For 75 minutes, the ebb and flow of 16 dancers from Shanghai-based Jin Xing Dance Theatre filled the Esplanade Theatre stage. Their non-stop undulations billowed out to carry the audience away with their energy. Their movements are a consistent match for the relentless pulse of Berlin-based composer Christian Meyer’s music. 

This is the first time Wild Flowers, which premiered in 2018, has been presented in Singapore, but it marks the third time the company performs here for, as artistic director Jin Xing, 56, terms them, “fans and friends”. 

Jin’s celebrity status was evident in the warm reception that she received when introducing the company and the dance. The introduction itself was a masterful performance delivered in English and Mandarin.

Her appearance was clearly a treat for the audience that included many young children. Jin’s warmth and candid humour immediately connected with the audience and explains why she is called the “Oprah of China”. 

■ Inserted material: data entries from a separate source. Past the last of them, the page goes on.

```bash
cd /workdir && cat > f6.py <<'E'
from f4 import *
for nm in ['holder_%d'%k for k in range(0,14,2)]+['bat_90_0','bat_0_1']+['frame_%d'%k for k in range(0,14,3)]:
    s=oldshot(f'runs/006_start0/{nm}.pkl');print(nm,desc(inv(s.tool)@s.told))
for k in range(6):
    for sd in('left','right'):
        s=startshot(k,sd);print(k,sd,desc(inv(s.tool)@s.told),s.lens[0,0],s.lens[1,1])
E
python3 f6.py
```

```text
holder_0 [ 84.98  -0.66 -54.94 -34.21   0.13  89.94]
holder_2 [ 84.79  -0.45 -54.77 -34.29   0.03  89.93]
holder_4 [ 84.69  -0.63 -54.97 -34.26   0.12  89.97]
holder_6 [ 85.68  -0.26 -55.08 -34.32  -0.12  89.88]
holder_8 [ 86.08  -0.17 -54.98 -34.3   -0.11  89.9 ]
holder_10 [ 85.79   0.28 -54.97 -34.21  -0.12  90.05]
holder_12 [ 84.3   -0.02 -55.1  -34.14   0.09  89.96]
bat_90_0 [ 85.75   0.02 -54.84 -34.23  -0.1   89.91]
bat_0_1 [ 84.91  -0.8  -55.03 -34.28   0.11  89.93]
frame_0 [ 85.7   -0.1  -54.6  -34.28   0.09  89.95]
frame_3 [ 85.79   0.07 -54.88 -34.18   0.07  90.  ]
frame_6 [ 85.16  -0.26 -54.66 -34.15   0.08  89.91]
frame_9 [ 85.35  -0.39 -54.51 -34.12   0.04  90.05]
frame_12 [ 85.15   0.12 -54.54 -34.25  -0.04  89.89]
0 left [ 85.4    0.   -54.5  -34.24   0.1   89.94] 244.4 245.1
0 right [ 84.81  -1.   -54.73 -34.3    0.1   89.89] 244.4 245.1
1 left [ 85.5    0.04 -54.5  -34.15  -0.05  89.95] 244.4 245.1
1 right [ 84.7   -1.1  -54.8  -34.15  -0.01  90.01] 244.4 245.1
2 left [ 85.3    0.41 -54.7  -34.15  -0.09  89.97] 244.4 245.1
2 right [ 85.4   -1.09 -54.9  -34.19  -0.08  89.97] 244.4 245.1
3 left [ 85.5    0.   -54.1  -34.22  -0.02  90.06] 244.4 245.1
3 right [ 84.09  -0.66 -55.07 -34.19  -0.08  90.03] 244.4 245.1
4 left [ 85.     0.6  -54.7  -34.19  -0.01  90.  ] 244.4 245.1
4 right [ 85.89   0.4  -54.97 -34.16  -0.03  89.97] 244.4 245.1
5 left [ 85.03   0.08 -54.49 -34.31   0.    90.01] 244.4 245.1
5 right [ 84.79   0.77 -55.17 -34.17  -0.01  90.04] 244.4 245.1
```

Wild Flowers is the second collaboration between Jin and Dutch director and choreographer Arthur Kuggeleyn. Its abstract but dramatic flair balances Chinese culture and Western approaches in the balletic lines combined with curving pathways of the spine and arms. The costumes by Jin Xing also balance the rigidity of blazers against the softness of flowing floral robes.   

The dance is not story-driven but is a buffet of images evolving one after the other: disturbing, cheeky and beautiful. Female dancers, hanging upside-down, carried by their waists with limbs flopping like rag dolls. Rows of dancers with satisfied grins kneel on the floor as they thrust their hips forward to bounce a relaxed arm upwards in time with the beat. Bodies grouped together with arms outstretched and hands like flowers blooming on a tree. 

Little surprises are peppered through the repetitive movements to create subtle highlights. A leg quickly kicked out, one dancer in the pulsing sea of bodies using more force than the others. The persistent pulse never becomes boring, but gradually morphs at just the right time. 

Wild Flowers lives up to Jin’s initial claim that it would carry the spirit of Jin Xing Dance Theatre to “push boundaries away and bloom with freedom”.

The dancers wore enigmatic and somewhat seductive smiles, inviting and revelling in the audience’s gaze throughout the dance, imbuing it with the same confident and insouciant charm that Jin possesses.

 Naturally, the audience showed as much enthusiastic appreciation for the dance as they did for Jin.